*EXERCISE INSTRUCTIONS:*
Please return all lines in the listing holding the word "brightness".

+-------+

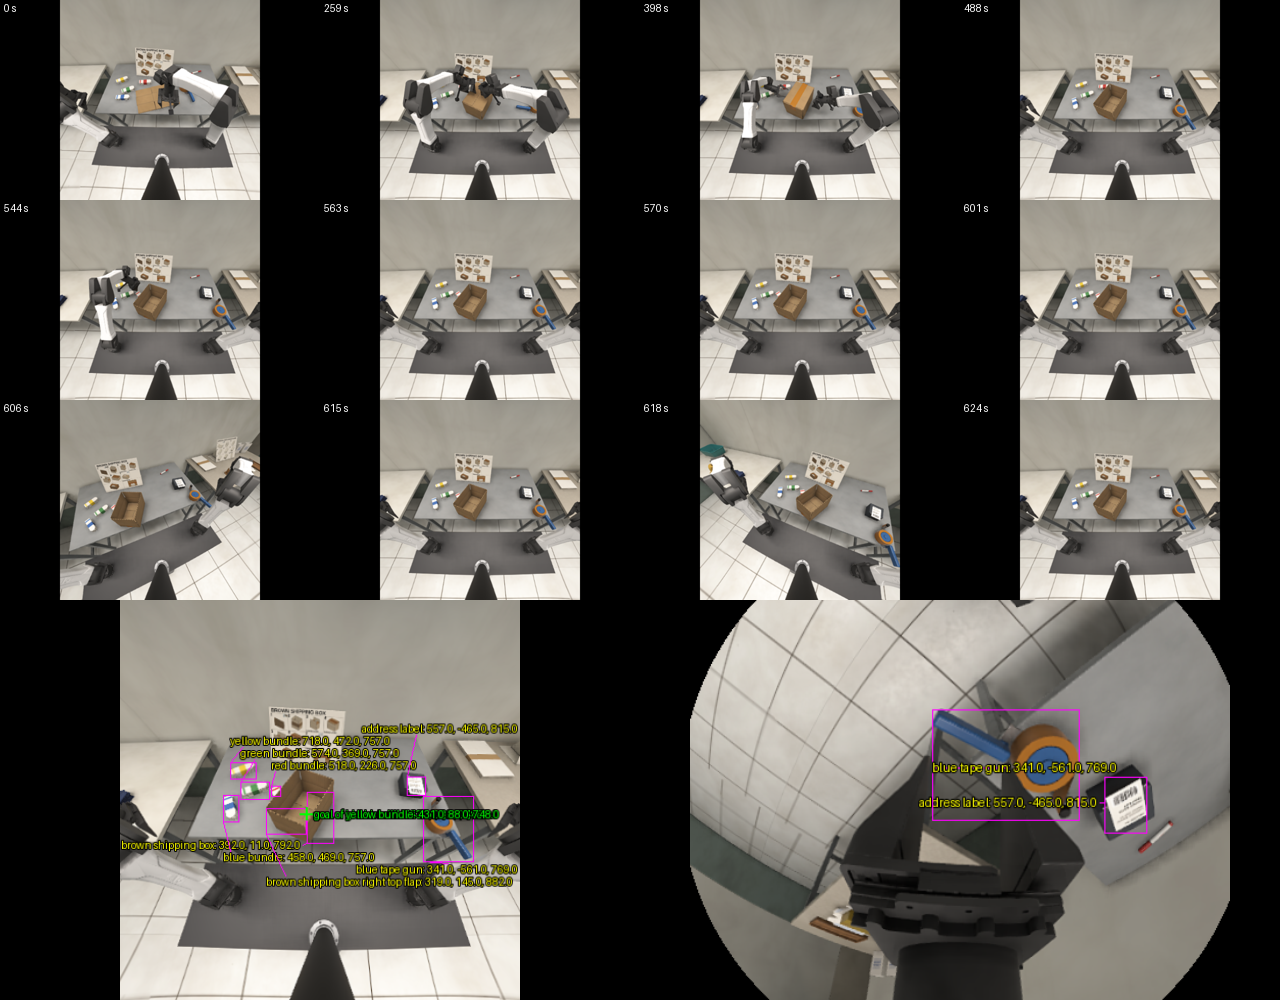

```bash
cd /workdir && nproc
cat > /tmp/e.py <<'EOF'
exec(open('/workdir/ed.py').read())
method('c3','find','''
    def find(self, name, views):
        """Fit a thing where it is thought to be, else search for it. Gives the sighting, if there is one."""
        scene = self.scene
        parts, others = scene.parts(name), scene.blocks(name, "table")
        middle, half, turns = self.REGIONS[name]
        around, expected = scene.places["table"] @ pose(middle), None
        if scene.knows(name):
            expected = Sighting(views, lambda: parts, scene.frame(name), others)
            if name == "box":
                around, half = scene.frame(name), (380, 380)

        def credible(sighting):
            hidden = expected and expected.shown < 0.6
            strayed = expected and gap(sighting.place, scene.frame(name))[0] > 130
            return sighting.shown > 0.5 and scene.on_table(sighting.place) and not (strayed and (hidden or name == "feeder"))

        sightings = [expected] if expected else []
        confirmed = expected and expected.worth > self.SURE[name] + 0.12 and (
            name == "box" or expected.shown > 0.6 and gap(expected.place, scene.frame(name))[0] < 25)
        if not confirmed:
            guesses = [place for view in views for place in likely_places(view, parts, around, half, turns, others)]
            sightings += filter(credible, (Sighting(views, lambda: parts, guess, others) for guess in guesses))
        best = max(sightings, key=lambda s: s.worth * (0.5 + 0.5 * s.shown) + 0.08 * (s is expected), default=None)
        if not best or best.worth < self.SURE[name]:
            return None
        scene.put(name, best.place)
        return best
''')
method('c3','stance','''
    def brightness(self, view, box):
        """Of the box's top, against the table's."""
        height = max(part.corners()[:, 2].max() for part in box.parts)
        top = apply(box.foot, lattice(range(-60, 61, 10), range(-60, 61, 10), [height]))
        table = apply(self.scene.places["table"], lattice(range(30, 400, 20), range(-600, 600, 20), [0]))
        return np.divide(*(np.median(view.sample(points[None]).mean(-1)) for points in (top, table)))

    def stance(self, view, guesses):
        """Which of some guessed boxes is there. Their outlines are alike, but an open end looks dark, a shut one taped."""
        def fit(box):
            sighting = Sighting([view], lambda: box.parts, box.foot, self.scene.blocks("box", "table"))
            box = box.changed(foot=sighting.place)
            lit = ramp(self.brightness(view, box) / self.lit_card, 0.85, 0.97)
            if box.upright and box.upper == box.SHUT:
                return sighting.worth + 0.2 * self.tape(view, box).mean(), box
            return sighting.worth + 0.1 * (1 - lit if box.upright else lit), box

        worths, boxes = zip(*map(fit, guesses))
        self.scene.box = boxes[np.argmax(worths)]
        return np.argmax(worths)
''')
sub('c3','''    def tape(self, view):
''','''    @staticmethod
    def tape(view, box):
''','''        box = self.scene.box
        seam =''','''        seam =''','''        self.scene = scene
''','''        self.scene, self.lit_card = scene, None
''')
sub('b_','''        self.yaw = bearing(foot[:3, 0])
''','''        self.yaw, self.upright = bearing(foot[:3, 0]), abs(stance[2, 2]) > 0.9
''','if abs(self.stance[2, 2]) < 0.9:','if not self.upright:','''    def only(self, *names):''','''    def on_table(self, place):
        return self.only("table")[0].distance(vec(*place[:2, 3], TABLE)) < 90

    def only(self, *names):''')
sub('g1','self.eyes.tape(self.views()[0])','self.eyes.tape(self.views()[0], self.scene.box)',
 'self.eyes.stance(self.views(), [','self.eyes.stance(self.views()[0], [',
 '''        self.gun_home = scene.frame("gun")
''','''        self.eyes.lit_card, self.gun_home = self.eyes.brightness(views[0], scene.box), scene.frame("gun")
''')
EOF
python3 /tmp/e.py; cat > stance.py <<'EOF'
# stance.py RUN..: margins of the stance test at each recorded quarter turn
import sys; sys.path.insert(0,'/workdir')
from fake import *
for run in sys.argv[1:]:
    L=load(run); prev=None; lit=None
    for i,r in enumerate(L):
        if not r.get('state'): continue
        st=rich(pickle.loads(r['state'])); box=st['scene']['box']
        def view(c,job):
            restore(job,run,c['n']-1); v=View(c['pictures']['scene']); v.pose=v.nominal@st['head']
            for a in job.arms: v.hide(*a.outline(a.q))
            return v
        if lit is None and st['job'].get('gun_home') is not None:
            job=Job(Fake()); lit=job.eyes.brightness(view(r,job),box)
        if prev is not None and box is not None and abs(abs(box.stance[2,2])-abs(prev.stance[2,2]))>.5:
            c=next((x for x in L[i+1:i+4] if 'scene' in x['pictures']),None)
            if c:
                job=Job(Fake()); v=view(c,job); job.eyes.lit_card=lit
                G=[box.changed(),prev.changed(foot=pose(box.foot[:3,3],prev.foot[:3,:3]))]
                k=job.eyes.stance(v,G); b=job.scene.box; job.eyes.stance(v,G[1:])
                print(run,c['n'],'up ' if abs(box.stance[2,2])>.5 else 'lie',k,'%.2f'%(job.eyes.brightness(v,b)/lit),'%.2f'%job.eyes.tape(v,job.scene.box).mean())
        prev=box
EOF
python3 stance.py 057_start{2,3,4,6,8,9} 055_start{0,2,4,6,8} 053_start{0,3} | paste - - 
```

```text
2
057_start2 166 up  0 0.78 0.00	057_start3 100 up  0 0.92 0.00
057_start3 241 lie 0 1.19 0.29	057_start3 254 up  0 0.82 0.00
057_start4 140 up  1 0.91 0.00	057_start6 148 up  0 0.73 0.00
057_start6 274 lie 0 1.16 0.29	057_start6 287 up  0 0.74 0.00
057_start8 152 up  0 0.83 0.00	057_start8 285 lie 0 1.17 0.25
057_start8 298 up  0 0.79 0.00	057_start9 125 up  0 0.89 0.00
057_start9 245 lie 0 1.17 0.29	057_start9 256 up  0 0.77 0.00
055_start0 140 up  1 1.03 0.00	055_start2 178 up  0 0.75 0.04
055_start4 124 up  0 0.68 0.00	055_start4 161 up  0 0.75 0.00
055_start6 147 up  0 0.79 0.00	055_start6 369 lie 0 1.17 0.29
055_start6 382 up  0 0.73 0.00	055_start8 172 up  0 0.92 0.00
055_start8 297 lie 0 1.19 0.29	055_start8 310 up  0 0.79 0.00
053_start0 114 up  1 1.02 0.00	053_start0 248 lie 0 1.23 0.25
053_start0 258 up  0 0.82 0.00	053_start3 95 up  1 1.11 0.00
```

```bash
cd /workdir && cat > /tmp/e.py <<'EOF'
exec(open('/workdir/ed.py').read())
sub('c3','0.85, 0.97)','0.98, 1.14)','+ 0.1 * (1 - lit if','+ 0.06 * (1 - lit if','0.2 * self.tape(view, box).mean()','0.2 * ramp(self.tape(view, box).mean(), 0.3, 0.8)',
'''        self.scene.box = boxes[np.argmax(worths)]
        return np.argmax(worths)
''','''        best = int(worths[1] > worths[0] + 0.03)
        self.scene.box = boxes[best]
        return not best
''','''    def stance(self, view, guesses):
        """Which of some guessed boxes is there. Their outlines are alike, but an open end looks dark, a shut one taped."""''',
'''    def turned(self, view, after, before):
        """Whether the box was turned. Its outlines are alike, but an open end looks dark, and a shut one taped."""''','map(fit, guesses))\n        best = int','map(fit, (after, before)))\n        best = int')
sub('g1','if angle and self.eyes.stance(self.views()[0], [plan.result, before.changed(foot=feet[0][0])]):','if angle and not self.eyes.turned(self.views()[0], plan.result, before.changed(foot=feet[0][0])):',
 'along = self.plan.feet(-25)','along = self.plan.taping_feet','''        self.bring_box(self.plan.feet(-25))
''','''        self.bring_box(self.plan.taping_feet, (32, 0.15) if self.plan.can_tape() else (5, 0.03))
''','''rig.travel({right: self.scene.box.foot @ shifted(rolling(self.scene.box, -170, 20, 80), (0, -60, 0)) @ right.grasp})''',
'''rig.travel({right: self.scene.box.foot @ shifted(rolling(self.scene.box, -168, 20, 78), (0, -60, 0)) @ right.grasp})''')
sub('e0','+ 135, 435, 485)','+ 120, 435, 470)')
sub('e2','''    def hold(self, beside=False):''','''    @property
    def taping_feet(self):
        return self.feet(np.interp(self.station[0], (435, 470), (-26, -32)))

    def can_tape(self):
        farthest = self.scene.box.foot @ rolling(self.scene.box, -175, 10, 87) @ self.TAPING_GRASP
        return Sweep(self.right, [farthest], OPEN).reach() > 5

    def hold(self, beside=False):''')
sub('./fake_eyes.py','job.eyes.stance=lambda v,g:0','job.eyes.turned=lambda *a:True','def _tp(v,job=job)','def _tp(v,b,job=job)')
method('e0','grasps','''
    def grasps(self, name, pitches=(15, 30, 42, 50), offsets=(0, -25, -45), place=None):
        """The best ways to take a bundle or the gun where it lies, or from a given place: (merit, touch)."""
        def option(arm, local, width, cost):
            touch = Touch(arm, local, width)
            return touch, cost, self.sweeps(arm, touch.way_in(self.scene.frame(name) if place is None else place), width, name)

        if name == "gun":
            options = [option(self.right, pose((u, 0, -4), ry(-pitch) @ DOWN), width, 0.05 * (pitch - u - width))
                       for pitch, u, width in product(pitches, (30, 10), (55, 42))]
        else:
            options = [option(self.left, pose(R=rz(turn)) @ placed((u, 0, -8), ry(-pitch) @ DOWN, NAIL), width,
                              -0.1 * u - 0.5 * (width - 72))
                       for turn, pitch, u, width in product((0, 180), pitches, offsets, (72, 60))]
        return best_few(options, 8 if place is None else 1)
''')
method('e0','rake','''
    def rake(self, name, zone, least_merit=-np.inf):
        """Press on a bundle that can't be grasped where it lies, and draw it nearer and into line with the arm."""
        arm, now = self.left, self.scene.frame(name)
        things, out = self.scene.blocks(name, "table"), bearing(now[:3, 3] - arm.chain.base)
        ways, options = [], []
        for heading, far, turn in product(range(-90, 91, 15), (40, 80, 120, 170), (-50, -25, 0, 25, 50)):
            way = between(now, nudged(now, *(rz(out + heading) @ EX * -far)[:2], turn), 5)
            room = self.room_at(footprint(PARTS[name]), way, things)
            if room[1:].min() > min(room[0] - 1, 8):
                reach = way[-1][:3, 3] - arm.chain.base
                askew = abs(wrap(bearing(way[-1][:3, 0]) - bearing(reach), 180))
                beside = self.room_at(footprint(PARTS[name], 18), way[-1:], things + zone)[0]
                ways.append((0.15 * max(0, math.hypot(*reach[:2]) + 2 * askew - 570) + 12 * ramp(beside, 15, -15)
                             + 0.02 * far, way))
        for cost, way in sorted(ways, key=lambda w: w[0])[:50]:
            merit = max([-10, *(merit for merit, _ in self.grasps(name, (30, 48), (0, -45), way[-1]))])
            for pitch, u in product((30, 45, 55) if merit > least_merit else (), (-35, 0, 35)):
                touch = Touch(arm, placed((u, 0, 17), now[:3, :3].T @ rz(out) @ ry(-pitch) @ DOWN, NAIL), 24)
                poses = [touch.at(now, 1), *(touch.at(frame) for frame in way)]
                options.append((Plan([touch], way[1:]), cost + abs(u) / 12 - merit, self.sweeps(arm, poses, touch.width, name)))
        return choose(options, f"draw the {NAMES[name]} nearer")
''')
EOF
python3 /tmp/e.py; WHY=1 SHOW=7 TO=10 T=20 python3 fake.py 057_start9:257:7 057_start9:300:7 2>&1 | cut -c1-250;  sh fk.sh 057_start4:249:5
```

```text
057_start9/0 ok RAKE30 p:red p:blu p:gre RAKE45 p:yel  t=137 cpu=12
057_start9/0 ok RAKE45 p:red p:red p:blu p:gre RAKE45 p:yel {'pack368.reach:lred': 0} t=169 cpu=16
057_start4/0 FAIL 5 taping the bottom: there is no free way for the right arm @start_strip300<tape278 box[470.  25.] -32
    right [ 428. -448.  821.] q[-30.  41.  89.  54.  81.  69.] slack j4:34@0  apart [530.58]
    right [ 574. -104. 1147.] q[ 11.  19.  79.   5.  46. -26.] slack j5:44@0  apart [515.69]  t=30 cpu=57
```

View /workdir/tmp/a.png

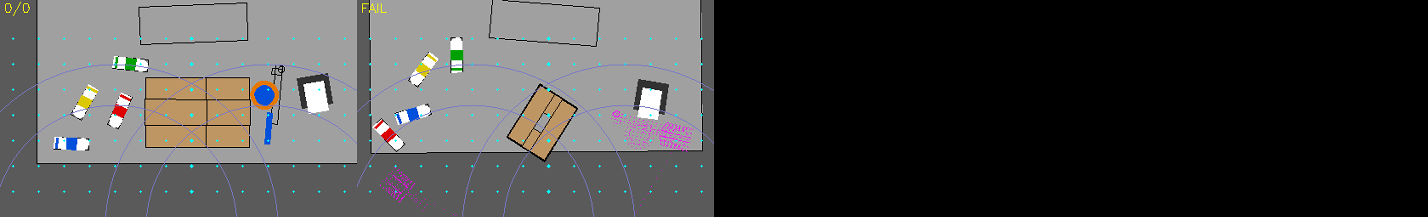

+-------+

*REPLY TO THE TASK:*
    def brightness(self, view, box):
            lit = ramp(self.brightness(view, box) / self.lit_card, 0.85, 0.97)
''','''        self.eyes.lit_card, self.gun_home = self.eyes.brightness(views[0], scene.box), scene.frame("gun")
            job=Job(Fake()); lit=job.eyes.brightness(view(r,job),box)
                print(run,c['n'],'up ' if abs(box.stance[2,2])>.5 else 'lie',k,'%.2f'%(job.eyes.brightness(v,b)/lit),'%.2f'%job.eyes.tape(v,job.scene.box).mean())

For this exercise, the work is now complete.